Poor air quality poses significant threats to public health and environmental sustainability. To mitigate such risks, accurate air quality prediction is essential to inform intervention policies that effectively reduce pollutant levels. While past research has focused on forecasting air quality trends, this paper proposes a novel predict-then-optimize framework that integrates machine learning models with a two-stage stochastic programming model. Our approach first forecasts fine particulate matter (PM2.5) levels then leverages these predictions in an optimization model to identify mitigation strategies for cities in Ontario, Canada. In the prediction phase, we develop and evaluate multiple machine learning models, including Random Forest, XGBoost, LSTM, Stacked LSTM, and ensemble architectures. These models leverage meteorological, wildfire, and historical air quality data.

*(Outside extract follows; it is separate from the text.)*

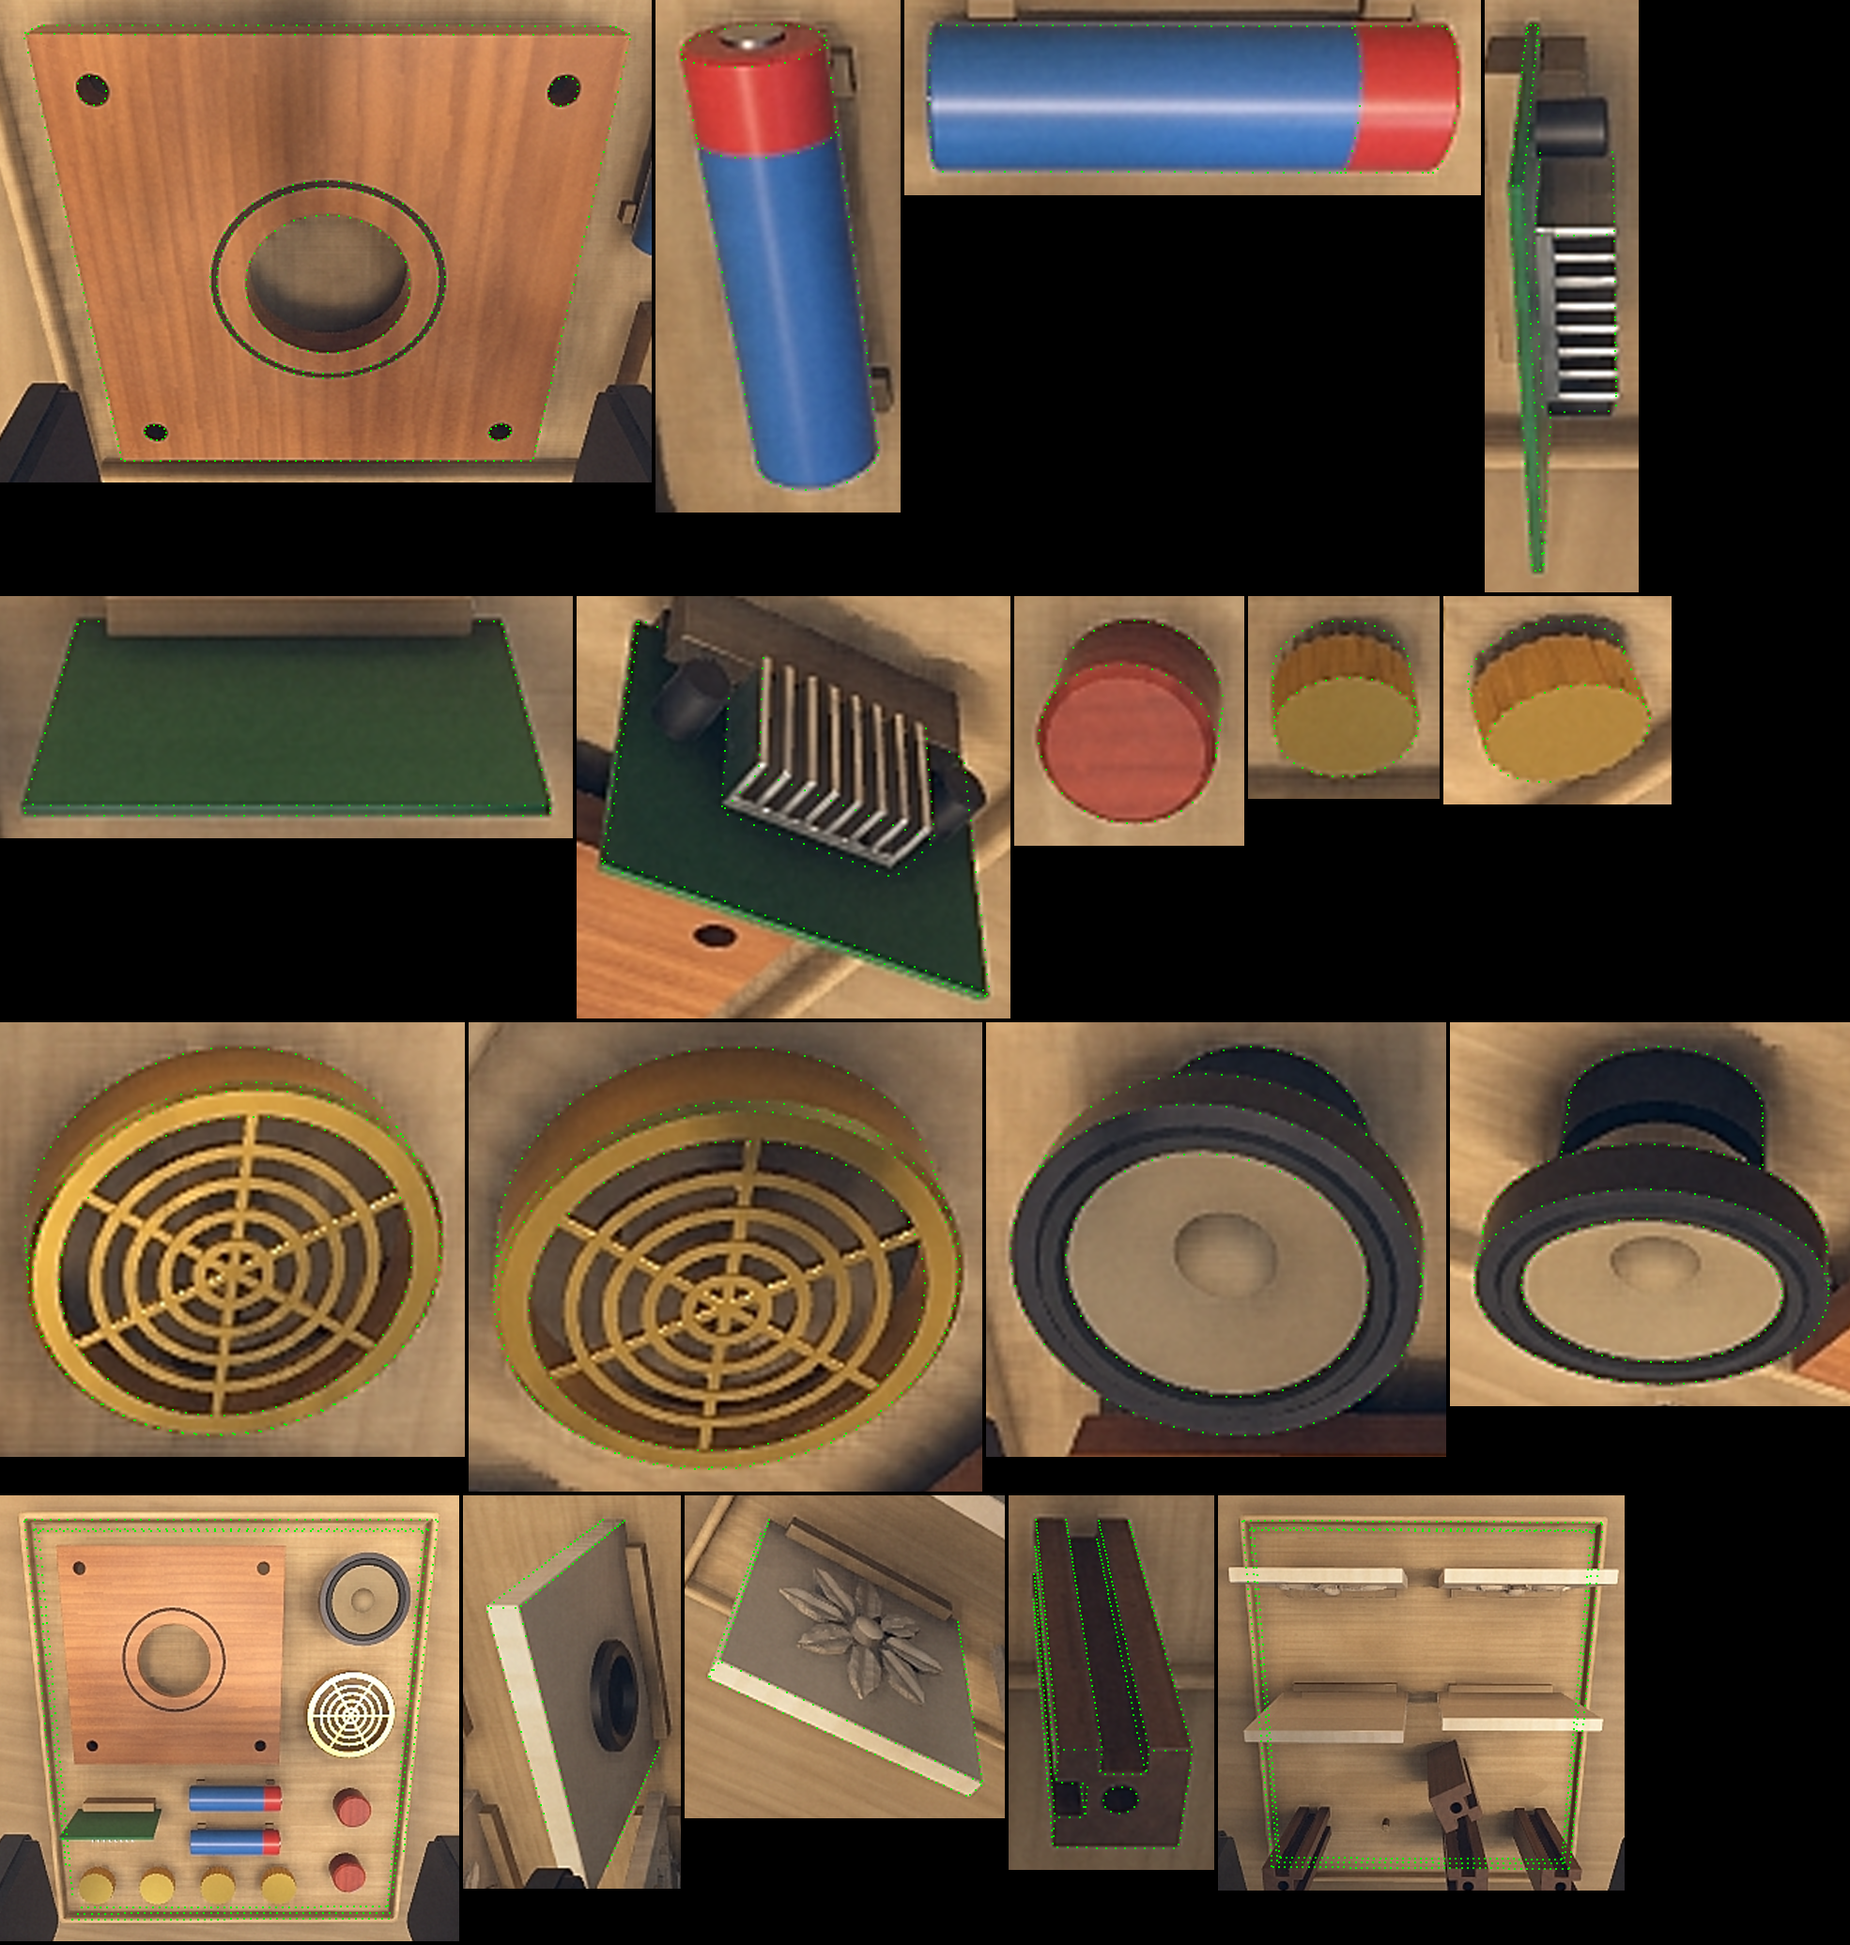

The predictions from the best-performing model are then used as inputs to a two-stage stochastic programming model, which selects optimal intervention policies for different cities while considering uncertainty in pollutant levels and adhering to budget constraints. Extensive computational experiments demonstrate the ensemble model's superior predictive performance compared to all other forecasting models achieving an RMSE of 3.305. The results also highlight the effectiveness of the proposed stochastic programming model to identify mitigation policies that reduce PM2.5 levels in all cities, with the majority of cities falling below the recommended limit.

通过时间序列预测和随机优化来监测和缓解空气质量。
空气质量差对公众健康和环境可持续性构成重大威胁。为了减轻这种风险,准确的空气质量预测对于有效降低污染物水平的干预政策至关重要。虽然过去的研究主要集中在预测空气质量趋势上,但本文提出了一种新的预测-然后优化框架,该框架将机器学习模型与两阶段随机规划模型相结合。我们的方法首先预测细颗粒物(PM2.5)水平,然后在优化模型中利用这些预测来确定加拿大安大略省城市的缓解策略。在预测阶段,我们开发和评估了多种机器学习模型,包括随机森林、XGBoost、LSTM、堆叠LSTM和集成架构。这些模型利用气象、野火和历史空气质量数据。然后将表现最佳模型的预测用作两阶段随机规划模型的输入,该模型在考虑污染物水平的不确定性并遵守预算约束的情况下,为不同城市选择最优干预政策。大量的计算实验表明,与所有其他预测模型相比,集成模型具有优越的预测性能,RMSE为3.305。结果还强调了所提出的随机规划模型在确定减缓政策方面的有效性,这些政策可以降低所有城市的PM2.5水平,大多数城市的PM2.5水平低于建议限值。
本文章由计算机程序翻译,如有差异,请以英文原文为准。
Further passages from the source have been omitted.